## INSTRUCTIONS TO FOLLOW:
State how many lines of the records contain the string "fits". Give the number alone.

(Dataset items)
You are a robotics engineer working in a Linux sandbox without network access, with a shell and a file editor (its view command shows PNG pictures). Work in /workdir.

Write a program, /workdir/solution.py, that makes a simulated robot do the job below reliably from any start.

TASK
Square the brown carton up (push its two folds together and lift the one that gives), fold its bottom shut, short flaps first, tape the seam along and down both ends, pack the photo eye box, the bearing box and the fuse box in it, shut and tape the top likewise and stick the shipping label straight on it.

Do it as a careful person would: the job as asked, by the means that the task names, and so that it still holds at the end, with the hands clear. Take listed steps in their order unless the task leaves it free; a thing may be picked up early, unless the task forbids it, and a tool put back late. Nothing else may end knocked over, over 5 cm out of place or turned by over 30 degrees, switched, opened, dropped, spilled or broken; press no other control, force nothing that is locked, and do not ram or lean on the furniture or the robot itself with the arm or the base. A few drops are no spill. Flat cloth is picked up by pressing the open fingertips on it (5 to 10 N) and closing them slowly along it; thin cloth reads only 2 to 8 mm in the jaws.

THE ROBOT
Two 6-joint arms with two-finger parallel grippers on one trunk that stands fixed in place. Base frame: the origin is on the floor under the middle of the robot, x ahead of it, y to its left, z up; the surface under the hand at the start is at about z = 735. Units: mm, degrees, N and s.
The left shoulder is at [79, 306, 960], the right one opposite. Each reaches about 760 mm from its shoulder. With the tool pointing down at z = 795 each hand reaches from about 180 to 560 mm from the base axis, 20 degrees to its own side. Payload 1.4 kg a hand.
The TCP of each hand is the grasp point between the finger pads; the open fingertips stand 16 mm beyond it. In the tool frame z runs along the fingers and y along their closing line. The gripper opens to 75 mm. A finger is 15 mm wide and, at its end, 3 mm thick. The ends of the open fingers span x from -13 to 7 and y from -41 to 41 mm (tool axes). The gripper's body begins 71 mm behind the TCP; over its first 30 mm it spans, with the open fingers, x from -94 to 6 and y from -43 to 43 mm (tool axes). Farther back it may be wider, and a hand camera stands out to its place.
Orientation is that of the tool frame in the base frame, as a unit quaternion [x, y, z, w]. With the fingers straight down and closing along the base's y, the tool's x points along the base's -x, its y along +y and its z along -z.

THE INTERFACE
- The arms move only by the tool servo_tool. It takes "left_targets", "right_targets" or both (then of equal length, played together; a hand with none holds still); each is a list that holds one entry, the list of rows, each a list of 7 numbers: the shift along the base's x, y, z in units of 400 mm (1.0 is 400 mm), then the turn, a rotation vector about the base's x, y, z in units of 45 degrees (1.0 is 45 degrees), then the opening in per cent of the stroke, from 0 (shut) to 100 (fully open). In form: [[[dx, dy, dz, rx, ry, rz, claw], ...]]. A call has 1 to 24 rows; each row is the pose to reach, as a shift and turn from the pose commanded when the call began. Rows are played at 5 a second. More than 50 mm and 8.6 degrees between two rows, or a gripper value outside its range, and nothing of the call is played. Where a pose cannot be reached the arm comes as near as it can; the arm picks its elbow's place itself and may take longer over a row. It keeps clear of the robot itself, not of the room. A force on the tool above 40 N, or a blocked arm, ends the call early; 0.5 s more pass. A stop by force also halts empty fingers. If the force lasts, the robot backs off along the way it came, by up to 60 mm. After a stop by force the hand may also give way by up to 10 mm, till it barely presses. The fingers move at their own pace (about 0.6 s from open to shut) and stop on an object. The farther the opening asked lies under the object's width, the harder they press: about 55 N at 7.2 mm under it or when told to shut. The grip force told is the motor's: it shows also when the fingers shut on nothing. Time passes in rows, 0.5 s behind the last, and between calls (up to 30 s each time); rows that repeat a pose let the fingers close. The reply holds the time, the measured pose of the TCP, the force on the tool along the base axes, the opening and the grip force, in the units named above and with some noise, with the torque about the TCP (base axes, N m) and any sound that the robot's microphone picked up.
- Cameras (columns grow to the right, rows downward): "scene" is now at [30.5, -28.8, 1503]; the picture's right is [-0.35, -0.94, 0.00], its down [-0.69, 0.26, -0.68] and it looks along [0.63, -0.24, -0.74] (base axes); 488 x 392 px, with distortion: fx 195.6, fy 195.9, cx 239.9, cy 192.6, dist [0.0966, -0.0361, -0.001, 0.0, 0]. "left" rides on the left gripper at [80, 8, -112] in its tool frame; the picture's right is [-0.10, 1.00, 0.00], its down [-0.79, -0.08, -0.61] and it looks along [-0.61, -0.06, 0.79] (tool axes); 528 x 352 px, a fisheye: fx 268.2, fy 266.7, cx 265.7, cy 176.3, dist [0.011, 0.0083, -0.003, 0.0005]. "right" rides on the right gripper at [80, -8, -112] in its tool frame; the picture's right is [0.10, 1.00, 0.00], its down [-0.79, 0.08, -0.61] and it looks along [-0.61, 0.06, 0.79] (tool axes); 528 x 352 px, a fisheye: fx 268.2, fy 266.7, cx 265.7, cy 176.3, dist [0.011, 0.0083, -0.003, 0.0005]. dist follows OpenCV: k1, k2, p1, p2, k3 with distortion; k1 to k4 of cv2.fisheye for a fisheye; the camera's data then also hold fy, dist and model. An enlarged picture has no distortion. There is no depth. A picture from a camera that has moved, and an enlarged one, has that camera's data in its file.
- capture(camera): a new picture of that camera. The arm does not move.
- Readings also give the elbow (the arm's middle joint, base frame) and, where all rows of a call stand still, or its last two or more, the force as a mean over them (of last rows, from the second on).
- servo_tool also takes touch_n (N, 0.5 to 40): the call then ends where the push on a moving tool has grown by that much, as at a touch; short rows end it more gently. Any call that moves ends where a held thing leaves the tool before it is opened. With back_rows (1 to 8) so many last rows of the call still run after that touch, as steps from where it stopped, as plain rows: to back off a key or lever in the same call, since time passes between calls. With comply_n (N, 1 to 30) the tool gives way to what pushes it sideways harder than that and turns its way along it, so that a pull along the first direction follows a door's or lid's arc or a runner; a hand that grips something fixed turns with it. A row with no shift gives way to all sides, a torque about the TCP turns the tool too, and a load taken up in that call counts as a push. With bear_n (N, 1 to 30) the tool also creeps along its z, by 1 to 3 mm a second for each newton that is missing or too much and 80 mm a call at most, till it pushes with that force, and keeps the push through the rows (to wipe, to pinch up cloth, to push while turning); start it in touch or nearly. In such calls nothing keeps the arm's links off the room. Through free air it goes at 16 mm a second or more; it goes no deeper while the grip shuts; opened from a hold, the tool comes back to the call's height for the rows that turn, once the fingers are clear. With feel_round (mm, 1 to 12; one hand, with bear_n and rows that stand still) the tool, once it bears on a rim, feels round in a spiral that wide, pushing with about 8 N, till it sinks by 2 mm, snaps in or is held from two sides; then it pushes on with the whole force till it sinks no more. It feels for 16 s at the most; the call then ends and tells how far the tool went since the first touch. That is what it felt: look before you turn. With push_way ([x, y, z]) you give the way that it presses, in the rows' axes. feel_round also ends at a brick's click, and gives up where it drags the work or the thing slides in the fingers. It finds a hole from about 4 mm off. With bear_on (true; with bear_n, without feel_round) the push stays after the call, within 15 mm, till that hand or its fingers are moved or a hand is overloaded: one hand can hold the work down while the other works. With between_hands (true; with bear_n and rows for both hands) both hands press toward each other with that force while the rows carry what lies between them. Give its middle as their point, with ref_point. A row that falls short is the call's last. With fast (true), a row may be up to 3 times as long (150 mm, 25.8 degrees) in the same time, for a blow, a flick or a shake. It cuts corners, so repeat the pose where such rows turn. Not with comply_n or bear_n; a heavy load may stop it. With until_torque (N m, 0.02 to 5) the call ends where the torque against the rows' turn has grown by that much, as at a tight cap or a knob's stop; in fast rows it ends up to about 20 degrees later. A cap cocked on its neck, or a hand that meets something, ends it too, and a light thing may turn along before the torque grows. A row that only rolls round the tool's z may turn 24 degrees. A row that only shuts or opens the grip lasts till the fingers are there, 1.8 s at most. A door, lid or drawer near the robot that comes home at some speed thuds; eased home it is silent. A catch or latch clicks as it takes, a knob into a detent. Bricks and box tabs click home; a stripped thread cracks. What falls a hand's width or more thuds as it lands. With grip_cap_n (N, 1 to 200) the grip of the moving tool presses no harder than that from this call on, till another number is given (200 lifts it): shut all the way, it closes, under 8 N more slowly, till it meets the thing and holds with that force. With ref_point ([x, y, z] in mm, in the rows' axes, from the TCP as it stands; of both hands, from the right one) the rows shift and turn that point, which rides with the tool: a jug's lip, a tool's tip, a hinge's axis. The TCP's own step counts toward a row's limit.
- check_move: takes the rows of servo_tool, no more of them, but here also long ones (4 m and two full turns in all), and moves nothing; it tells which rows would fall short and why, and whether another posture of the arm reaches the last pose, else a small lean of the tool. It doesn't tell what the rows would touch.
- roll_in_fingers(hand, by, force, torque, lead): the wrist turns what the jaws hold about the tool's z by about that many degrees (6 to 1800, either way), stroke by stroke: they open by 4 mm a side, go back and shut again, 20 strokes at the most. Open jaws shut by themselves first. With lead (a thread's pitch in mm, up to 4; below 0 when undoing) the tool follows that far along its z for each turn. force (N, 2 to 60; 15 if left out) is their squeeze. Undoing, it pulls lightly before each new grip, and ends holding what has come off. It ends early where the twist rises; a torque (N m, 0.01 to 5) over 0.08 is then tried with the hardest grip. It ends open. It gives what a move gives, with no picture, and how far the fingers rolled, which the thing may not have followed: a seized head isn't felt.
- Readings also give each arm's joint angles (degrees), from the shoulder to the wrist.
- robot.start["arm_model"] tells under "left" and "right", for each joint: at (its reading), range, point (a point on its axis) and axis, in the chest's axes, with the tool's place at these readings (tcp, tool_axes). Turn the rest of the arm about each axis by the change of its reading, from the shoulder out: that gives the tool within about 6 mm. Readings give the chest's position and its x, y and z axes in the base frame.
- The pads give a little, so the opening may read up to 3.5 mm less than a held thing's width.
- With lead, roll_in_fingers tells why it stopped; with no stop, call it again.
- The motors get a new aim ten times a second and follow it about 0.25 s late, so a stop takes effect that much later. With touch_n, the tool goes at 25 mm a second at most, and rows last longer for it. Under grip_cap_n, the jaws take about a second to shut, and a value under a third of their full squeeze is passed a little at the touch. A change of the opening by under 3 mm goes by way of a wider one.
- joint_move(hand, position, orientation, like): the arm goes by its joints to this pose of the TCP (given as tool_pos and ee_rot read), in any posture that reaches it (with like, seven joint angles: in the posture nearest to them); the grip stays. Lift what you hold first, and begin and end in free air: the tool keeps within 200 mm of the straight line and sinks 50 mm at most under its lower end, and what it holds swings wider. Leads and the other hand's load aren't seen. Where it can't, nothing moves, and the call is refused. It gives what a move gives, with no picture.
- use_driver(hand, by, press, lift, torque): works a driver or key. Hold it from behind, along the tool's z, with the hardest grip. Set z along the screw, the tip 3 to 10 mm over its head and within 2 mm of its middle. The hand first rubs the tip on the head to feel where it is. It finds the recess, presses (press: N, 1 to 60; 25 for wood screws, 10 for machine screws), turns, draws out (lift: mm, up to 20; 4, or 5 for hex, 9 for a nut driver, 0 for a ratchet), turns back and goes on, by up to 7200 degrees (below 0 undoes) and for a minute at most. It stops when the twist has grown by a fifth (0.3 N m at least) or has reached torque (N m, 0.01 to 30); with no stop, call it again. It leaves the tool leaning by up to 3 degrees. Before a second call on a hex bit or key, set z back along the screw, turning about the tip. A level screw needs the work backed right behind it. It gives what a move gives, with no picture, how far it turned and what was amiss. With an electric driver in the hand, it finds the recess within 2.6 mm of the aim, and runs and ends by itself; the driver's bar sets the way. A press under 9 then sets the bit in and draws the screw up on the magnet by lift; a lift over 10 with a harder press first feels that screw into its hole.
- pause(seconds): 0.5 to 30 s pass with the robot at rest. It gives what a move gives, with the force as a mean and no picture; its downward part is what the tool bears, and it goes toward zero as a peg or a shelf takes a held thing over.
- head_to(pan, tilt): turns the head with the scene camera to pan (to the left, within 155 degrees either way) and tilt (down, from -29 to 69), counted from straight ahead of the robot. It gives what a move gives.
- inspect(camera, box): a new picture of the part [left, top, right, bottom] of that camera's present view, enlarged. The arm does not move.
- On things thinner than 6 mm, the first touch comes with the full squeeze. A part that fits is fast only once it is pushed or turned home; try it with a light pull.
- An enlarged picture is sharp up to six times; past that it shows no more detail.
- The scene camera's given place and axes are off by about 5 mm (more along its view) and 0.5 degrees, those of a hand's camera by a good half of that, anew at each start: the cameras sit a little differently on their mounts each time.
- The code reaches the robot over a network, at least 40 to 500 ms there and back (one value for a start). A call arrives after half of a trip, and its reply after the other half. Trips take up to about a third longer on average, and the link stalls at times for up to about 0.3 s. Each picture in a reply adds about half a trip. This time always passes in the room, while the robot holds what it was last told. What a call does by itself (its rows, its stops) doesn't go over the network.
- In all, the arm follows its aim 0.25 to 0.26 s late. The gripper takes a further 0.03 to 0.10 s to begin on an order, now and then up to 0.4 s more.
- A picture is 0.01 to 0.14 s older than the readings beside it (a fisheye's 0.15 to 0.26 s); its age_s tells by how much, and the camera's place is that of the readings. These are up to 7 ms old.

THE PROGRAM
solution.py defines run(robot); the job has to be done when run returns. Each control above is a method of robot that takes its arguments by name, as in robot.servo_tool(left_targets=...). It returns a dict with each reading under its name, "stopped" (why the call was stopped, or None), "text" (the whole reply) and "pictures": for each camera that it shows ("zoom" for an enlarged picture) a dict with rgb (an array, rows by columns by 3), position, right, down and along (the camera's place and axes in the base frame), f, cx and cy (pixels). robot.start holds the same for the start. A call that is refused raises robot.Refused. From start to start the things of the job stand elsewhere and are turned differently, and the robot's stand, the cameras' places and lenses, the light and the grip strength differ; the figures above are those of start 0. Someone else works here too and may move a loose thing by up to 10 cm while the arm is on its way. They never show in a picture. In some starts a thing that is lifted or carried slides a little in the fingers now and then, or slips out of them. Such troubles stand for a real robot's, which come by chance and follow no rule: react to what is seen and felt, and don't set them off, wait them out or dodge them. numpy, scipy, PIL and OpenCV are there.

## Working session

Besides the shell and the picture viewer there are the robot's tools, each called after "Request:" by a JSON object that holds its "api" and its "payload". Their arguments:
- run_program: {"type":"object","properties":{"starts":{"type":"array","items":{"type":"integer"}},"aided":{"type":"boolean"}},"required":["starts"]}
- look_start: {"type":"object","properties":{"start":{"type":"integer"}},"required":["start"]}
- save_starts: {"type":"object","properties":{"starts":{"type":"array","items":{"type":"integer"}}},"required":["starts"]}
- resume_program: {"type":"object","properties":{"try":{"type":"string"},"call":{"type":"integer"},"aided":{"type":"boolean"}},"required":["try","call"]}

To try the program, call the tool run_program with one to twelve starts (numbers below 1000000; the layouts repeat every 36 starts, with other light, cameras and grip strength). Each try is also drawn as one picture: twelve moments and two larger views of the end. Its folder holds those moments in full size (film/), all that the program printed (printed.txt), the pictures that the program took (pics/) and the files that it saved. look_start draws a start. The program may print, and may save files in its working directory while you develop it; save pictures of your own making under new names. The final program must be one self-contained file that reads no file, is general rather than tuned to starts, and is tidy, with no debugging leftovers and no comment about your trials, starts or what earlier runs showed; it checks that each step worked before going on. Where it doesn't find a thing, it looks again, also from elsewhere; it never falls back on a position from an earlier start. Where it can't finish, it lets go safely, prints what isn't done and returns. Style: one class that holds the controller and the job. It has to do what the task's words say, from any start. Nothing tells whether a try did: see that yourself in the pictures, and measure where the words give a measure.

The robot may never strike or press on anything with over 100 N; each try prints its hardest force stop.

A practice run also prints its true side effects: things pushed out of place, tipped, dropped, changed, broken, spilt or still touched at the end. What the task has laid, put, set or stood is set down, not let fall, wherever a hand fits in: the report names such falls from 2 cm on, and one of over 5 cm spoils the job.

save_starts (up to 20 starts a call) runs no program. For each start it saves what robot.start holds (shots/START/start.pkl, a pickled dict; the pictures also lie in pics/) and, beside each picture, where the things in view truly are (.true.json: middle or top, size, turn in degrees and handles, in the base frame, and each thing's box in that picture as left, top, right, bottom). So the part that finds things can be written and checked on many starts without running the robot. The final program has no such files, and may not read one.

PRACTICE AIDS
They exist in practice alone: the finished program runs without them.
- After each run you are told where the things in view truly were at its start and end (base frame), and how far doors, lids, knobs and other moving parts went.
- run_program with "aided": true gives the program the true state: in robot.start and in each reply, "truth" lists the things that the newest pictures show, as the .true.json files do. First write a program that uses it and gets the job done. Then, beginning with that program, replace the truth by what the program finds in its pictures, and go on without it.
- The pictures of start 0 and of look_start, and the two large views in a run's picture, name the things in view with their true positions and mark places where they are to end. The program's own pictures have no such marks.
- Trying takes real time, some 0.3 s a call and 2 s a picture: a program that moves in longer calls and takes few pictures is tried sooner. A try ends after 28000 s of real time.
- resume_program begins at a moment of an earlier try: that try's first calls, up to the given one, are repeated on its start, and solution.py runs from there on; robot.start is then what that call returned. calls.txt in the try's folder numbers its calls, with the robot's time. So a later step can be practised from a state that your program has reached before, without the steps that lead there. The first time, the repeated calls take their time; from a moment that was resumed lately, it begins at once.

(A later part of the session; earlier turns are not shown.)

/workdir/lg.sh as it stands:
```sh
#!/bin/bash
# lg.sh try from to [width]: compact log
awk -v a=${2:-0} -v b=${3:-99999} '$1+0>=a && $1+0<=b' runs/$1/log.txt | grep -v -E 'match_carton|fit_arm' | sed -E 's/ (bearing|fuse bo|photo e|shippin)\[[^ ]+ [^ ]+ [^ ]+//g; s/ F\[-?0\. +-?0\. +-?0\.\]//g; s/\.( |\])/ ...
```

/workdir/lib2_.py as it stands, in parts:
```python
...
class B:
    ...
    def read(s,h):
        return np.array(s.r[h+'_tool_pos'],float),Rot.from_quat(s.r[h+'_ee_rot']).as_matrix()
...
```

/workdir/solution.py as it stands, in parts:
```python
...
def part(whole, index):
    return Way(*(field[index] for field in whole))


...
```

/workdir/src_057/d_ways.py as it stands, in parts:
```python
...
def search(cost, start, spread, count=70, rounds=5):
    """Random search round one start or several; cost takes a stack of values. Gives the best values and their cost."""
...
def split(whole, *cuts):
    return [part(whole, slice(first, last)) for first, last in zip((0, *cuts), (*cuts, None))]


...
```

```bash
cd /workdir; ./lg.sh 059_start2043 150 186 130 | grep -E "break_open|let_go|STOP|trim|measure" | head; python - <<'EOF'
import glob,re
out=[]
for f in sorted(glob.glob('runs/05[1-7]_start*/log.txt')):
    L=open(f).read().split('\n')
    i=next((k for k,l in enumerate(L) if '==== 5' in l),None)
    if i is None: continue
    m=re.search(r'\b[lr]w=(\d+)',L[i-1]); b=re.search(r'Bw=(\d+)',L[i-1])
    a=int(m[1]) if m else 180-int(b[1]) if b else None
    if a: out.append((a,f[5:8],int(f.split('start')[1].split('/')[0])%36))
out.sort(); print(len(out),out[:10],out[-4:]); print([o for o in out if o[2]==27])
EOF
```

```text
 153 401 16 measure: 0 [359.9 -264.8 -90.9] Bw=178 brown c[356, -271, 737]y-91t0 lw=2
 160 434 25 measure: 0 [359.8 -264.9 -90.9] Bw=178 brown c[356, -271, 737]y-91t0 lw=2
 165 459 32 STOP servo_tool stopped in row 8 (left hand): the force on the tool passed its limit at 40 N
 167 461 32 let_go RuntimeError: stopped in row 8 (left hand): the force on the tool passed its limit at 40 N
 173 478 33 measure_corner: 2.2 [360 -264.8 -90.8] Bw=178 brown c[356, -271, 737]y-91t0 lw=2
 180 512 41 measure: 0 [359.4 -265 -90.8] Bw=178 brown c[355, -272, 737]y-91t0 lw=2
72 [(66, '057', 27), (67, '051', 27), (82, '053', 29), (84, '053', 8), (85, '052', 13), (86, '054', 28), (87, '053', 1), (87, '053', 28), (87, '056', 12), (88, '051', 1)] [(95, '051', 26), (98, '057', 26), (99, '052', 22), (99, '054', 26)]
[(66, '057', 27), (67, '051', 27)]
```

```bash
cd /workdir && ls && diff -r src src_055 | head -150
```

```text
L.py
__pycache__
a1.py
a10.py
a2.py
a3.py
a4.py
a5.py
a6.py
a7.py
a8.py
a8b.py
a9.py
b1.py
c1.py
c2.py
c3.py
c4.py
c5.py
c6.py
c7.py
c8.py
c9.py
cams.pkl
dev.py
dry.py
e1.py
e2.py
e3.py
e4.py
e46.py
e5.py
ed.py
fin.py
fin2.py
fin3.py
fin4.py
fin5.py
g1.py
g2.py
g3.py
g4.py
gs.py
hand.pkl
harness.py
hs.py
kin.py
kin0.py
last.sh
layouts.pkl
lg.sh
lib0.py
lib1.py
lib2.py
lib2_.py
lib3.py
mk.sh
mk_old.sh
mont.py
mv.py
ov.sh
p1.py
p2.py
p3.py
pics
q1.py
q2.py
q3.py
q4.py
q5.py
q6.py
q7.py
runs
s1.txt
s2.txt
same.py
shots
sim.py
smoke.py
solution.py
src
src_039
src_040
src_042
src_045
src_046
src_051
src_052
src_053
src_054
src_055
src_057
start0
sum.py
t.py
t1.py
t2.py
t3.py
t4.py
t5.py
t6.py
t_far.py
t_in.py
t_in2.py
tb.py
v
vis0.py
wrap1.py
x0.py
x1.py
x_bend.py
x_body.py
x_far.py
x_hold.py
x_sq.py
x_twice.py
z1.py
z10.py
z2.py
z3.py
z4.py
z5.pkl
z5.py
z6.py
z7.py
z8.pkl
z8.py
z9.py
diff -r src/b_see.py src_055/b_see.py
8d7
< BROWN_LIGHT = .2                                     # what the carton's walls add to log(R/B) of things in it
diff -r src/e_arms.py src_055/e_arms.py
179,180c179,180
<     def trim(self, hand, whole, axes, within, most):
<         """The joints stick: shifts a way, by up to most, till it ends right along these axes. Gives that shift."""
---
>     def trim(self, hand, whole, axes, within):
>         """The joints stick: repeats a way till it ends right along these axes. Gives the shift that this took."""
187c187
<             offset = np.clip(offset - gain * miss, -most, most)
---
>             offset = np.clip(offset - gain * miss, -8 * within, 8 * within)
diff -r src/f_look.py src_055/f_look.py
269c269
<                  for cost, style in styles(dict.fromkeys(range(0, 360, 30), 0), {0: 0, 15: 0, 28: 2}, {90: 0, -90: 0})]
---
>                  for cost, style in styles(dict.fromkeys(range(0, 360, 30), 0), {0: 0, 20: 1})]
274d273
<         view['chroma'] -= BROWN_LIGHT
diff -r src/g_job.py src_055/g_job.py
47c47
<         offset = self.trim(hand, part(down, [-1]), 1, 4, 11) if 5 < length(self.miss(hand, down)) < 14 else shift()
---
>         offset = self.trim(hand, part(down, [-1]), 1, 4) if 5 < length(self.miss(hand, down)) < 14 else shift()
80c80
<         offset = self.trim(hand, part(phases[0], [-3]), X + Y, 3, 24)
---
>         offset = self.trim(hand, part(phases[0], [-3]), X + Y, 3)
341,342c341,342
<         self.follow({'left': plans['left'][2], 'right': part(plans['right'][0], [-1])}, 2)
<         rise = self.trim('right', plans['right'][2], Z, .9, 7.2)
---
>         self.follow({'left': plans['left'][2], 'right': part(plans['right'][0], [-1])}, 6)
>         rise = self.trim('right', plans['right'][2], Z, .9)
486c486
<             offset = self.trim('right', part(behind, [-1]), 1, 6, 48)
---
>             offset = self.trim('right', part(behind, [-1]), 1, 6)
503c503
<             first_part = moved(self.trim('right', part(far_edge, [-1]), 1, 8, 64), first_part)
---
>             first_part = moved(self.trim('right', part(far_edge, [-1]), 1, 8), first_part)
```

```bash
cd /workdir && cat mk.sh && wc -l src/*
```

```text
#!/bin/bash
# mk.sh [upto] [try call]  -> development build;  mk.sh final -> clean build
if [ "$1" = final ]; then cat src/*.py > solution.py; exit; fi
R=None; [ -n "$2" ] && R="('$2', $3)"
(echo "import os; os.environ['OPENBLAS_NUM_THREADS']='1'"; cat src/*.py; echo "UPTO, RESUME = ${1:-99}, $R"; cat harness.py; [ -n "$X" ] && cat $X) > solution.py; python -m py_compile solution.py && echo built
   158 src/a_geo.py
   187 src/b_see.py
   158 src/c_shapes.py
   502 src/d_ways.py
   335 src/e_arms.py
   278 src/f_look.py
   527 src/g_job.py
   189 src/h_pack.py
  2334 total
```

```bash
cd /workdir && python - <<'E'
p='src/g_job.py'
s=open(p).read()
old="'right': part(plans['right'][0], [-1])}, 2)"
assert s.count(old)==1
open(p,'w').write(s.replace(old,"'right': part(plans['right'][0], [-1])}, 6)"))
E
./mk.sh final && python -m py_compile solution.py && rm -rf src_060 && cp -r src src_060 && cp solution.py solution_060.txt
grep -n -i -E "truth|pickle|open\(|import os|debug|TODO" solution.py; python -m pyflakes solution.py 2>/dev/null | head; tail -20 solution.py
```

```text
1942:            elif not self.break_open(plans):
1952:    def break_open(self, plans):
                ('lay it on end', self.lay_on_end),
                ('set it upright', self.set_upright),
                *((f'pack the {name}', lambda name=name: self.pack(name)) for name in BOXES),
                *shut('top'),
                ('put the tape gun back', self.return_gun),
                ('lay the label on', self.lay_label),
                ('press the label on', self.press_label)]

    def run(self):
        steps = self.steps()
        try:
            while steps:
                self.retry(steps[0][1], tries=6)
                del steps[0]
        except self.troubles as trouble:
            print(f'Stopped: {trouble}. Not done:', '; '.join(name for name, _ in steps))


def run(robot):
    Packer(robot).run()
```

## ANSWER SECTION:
2